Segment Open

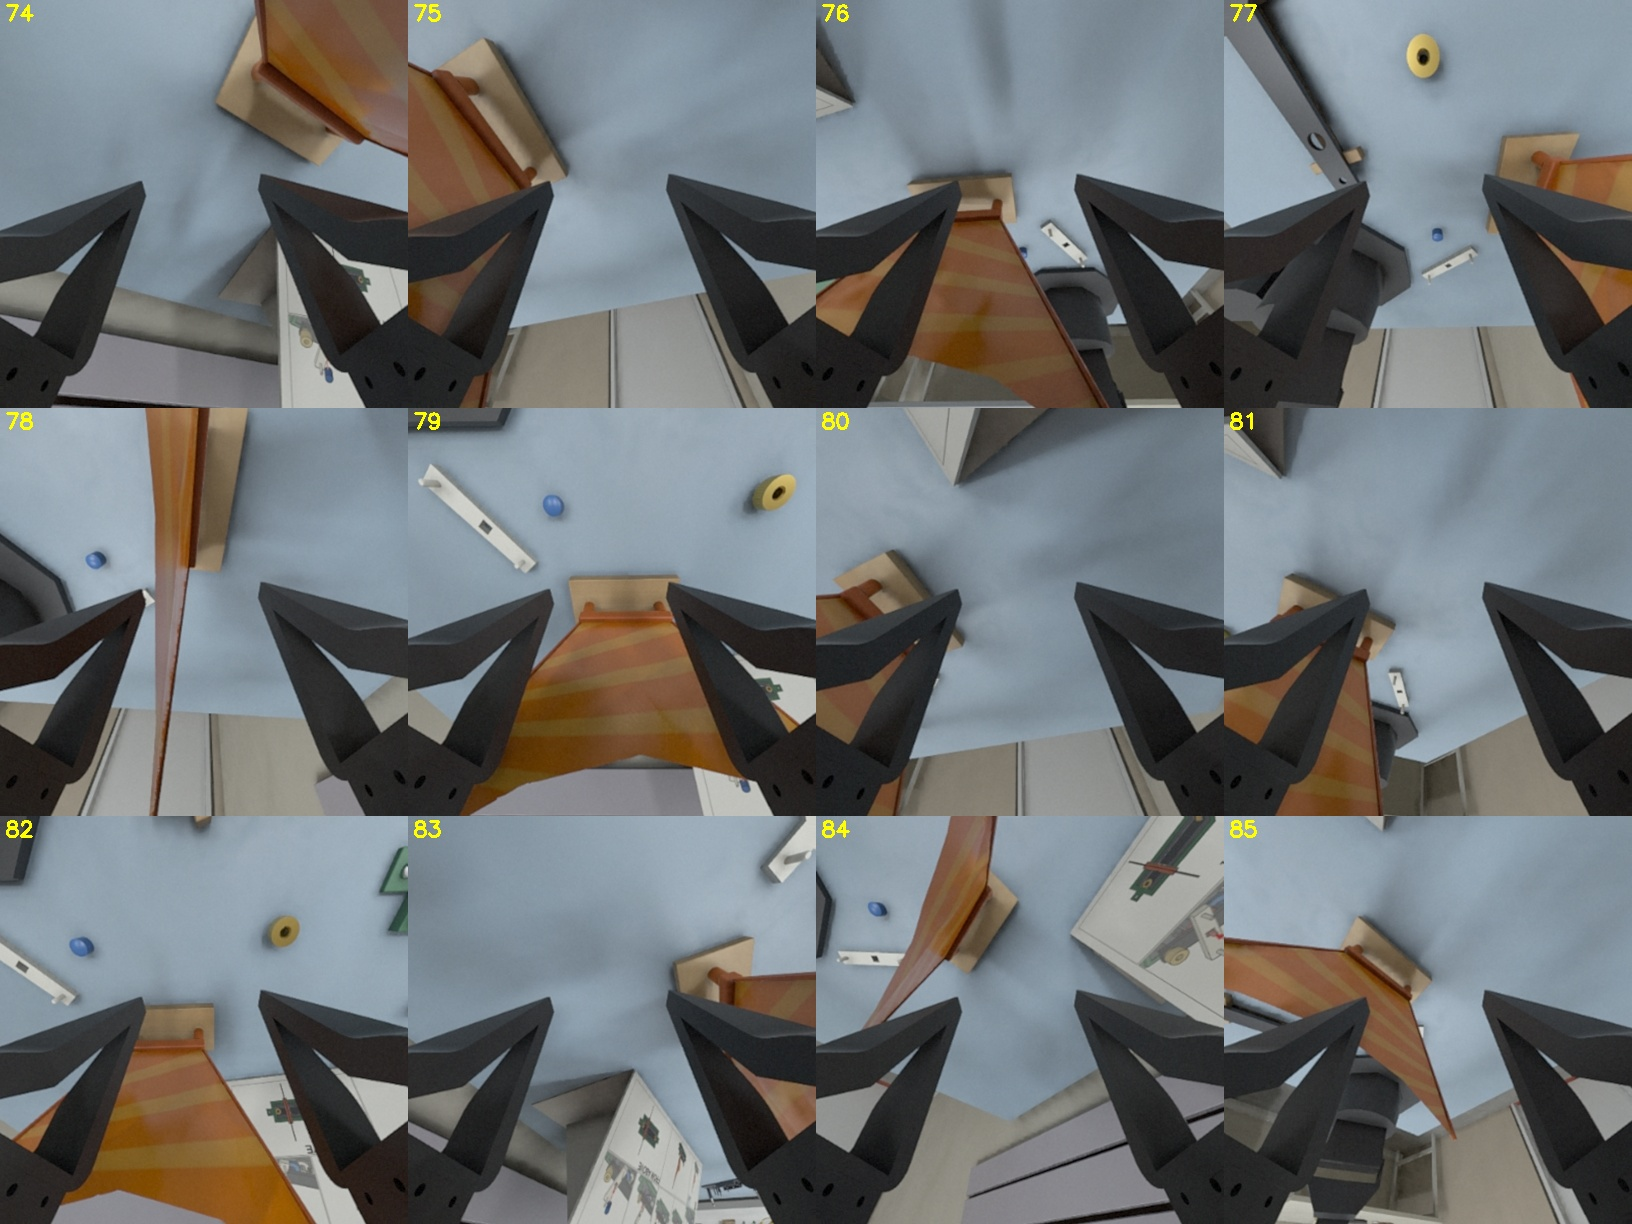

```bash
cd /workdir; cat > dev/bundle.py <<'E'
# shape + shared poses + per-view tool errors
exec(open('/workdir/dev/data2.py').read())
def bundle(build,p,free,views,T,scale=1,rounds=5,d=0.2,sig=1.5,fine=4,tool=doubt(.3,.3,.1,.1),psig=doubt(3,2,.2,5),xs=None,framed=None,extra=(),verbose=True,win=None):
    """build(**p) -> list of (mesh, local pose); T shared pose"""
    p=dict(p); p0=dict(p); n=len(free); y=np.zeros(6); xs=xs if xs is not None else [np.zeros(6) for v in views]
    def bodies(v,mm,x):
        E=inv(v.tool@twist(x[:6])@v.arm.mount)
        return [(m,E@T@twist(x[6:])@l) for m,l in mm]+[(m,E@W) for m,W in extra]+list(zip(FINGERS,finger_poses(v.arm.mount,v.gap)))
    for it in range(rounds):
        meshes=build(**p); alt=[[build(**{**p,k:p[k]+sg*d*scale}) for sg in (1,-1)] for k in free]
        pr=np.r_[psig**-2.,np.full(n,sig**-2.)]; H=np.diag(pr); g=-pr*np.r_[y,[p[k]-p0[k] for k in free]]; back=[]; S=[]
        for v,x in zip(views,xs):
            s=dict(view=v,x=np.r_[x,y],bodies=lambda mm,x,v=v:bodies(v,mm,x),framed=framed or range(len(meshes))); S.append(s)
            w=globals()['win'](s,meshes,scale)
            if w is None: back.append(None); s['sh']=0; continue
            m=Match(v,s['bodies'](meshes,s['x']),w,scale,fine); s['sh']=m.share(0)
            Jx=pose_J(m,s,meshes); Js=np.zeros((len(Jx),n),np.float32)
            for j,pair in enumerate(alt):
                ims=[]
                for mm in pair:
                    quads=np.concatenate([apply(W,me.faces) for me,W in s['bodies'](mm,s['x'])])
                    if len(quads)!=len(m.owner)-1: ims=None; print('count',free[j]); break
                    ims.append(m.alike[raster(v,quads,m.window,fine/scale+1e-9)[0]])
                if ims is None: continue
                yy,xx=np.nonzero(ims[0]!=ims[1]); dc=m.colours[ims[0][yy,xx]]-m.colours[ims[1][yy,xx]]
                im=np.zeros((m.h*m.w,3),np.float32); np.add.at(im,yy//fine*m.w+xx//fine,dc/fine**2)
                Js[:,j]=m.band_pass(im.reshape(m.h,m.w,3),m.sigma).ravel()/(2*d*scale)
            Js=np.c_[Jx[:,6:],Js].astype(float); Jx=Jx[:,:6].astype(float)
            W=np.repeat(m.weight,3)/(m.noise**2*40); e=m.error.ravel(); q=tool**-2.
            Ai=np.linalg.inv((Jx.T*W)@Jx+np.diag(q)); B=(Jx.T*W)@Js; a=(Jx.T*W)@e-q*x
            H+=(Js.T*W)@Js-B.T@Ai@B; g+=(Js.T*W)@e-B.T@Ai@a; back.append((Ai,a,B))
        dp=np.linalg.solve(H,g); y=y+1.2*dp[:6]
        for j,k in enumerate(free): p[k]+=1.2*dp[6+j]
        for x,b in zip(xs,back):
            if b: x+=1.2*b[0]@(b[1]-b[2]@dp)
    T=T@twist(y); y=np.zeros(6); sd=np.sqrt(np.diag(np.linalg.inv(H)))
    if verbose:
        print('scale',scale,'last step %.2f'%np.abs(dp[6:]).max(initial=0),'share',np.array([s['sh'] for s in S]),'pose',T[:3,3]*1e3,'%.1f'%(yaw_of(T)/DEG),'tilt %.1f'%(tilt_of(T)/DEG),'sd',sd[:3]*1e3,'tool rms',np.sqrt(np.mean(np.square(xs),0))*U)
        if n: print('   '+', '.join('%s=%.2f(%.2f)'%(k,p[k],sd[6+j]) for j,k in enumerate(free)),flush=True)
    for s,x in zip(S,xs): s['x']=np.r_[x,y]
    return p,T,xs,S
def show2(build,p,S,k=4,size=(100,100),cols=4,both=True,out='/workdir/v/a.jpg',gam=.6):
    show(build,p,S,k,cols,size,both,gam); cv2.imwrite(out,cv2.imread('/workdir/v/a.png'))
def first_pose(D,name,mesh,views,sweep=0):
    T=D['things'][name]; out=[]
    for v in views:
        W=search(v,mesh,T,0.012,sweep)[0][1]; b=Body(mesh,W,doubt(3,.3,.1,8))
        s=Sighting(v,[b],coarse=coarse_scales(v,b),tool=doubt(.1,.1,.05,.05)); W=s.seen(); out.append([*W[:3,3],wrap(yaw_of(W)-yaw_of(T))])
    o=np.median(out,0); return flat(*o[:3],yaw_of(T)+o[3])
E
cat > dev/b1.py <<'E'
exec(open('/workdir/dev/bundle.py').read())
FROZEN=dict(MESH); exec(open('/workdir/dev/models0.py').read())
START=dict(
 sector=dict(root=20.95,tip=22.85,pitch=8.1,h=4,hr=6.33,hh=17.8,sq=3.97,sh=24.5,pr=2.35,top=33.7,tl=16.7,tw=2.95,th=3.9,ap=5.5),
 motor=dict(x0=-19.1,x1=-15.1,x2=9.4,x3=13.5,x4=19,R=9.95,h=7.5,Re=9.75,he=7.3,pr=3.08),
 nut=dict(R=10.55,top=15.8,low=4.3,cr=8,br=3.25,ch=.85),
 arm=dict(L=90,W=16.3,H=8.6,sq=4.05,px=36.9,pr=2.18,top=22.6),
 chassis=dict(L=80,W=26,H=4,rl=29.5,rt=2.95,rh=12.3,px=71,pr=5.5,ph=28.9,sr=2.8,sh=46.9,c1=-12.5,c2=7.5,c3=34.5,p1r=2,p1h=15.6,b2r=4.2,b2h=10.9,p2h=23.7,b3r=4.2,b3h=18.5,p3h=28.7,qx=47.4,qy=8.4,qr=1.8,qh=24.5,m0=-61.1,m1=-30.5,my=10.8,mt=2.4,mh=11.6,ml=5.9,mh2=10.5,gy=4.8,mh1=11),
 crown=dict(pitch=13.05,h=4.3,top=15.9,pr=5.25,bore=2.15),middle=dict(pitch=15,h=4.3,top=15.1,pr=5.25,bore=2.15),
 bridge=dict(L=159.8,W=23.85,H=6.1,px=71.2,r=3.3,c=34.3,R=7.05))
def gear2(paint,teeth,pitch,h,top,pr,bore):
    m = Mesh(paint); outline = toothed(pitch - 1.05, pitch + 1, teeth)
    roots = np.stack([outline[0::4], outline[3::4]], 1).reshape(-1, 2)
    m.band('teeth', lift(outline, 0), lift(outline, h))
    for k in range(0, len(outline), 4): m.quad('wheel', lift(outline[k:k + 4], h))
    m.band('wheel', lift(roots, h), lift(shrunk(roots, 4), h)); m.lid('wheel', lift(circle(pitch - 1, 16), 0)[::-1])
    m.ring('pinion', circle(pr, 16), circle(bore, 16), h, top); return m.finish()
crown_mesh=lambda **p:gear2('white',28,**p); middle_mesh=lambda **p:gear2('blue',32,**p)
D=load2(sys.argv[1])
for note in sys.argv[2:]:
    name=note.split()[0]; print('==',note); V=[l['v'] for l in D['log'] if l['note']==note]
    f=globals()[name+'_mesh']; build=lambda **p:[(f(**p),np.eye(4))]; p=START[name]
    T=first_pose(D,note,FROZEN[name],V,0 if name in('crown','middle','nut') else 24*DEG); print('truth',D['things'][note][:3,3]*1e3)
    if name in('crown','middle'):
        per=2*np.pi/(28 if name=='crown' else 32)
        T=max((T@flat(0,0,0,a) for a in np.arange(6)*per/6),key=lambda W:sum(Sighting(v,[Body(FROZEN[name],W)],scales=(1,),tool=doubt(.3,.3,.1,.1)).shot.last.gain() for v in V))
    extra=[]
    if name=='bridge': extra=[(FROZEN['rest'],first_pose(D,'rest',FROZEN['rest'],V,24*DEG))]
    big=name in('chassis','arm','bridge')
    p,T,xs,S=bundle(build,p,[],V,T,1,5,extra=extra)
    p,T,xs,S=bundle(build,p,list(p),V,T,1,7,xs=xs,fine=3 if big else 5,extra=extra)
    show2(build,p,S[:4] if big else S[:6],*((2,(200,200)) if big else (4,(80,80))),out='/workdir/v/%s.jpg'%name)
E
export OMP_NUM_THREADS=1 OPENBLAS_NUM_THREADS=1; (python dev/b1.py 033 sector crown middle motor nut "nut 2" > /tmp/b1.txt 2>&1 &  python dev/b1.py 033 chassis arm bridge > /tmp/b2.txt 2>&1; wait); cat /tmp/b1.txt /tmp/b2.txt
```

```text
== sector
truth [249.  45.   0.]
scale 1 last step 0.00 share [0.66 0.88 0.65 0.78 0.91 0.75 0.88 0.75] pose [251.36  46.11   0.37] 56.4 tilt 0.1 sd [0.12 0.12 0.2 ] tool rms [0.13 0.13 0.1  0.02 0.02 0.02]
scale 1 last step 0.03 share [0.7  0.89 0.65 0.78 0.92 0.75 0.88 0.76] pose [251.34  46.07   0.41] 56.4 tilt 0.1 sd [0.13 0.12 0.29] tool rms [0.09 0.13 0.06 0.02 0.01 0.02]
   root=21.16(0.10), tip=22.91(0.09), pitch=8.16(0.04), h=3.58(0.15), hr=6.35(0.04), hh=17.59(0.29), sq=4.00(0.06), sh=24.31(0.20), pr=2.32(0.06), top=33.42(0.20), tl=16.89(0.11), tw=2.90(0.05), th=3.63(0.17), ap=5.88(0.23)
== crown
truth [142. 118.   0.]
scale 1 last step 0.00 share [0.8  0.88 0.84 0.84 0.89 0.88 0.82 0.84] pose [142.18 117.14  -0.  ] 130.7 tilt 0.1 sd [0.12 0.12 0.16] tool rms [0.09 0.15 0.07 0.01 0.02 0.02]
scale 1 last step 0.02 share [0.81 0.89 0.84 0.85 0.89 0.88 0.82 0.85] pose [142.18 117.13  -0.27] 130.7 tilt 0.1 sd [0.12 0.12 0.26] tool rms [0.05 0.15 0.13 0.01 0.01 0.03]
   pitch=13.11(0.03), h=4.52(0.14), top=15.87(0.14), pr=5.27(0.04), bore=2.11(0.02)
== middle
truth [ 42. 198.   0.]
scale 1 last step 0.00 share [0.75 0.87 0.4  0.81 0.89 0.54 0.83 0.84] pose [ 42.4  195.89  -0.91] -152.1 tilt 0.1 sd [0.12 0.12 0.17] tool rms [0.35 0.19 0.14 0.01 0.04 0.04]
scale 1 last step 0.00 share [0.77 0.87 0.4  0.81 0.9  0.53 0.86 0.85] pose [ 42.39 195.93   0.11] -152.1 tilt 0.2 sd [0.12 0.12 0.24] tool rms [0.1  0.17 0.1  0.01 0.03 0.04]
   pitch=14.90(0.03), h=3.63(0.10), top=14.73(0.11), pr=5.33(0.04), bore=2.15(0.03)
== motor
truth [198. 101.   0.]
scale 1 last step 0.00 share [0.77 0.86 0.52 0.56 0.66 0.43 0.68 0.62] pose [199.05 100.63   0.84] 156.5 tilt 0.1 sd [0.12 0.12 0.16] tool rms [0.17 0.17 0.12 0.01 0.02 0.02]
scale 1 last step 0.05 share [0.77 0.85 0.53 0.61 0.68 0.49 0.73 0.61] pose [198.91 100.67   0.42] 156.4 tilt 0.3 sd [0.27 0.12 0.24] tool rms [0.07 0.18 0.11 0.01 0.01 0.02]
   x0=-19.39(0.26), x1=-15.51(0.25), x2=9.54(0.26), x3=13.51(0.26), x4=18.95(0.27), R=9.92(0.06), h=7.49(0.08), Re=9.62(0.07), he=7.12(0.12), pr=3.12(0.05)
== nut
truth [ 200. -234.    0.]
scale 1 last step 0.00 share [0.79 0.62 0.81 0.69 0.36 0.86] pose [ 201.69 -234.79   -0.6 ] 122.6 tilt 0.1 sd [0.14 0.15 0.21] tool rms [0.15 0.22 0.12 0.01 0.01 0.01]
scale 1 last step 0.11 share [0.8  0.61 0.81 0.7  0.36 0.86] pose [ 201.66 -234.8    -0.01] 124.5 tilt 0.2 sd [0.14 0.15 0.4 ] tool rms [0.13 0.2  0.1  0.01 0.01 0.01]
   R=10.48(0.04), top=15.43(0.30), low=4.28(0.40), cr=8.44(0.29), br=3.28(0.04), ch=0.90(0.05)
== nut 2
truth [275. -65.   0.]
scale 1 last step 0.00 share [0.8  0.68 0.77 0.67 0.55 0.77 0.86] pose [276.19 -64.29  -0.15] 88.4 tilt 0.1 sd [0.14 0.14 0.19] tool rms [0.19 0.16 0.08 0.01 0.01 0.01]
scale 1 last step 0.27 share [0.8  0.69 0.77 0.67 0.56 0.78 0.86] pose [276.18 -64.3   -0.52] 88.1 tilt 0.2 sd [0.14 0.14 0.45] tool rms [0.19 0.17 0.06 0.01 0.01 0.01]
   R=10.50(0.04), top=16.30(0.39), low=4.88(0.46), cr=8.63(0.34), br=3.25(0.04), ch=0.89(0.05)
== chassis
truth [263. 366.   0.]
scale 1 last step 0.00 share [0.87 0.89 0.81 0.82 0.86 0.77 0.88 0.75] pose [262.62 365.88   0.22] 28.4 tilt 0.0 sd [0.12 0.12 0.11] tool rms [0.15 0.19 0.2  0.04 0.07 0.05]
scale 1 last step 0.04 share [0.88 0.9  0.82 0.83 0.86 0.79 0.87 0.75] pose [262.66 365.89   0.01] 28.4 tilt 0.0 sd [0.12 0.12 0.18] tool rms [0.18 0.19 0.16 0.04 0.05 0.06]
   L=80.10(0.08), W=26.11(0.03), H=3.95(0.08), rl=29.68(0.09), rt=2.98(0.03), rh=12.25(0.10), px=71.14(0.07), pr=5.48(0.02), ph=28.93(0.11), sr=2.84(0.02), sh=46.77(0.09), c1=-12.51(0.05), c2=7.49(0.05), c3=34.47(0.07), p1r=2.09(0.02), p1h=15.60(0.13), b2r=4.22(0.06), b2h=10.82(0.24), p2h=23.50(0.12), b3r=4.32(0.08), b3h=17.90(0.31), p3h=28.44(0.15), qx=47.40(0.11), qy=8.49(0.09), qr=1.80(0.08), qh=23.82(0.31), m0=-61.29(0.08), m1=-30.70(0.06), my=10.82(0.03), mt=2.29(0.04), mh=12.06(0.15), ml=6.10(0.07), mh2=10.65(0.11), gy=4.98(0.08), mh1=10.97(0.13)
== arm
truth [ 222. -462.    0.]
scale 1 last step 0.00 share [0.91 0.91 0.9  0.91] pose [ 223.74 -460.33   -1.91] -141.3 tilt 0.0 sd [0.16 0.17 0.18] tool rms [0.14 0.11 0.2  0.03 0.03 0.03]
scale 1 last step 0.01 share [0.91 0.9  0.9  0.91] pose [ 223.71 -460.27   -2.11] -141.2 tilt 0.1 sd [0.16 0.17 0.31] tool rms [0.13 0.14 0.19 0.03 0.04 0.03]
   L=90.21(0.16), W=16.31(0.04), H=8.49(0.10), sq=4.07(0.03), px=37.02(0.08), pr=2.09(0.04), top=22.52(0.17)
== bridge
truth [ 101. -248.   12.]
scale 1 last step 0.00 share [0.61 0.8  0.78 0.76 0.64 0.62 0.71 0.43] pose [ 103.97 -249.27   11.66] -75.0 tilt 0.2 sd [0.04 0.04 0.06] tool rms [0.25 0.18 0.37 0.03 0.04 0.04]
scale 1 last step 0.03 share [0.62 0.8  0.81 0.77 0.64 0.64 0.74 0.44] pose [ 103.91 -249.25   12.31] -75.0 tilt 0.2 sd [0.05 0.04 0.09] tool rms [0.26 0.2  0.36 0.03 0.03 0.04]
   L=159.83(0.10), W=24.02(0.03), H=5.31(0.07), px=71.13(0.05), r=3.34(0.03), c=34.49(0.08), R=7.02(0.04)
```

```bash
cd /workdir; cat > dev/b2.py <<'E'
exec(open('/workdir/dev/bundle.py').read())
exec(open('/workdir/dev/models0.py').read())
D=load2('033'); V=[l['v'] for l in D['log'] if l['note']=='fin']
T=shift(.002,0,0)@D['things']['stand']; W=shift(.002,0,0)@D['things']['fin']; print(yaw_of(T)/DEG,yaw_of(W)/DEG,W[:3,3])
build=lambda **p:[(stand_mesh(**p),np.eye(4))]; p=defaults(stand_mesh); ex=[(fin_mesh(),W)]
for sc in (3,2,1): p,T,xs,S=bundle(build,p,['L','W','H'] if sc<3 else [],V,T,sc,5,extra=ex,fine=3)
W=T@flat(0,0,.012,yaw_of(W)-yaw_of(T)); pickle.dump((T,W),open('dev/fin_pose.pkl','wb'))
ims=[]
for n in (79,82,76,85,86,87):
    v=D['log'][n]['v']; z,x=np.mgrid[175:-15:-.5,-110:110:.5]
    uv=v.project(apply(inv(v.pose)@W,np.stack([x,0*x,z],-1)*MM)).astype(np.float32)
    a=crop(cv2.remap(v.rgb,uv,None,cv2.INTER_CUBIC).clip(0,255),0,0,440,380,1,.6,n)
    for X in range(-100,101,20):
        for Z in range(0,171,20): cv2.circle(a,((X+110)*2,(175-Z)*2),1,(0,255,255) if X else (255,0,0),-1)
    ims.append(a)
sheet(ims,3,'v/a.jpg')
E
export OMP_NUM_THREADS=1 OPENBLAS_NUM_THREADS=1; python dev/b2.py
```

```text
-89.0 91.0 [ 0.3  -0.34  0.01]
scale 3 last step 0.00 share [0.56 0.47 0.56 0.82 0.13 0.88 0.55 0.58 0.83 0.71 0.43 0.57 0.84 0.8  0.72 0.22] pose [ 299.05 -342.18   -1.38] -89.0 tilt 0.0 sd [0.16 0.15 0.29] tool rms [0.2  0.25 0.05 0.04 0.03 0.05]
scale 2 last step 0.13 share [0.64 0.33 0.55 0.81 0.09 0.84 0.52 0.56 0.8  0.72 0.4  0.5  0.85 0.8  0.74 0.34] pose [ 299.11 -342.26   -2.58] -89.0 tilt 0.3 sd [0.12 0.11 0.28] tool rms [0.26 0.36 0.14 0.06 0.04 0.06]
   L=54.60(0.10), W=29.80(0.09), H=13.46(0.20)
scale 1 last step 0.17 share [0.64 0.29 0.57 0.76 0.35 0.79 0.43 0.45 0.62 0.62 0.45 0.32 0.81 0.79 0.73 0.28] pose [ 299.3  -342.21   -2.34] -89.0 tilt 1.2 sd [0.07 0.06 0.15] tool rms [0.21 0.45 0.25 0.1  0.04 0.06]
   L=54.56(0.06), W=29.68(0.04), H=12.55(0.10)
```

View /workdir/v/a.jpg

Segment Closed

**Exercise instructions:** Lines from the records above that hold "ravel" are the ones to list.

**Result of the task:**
                Js[:,j]=m.band_pass(im.reshape(m.h,m.w,3),m.sigma).ravel()/(2*d*scale)
            W=np.repeat(m.weight,3)/(m.noise**2*40); e=m.error.ravel(); q=tool**-2.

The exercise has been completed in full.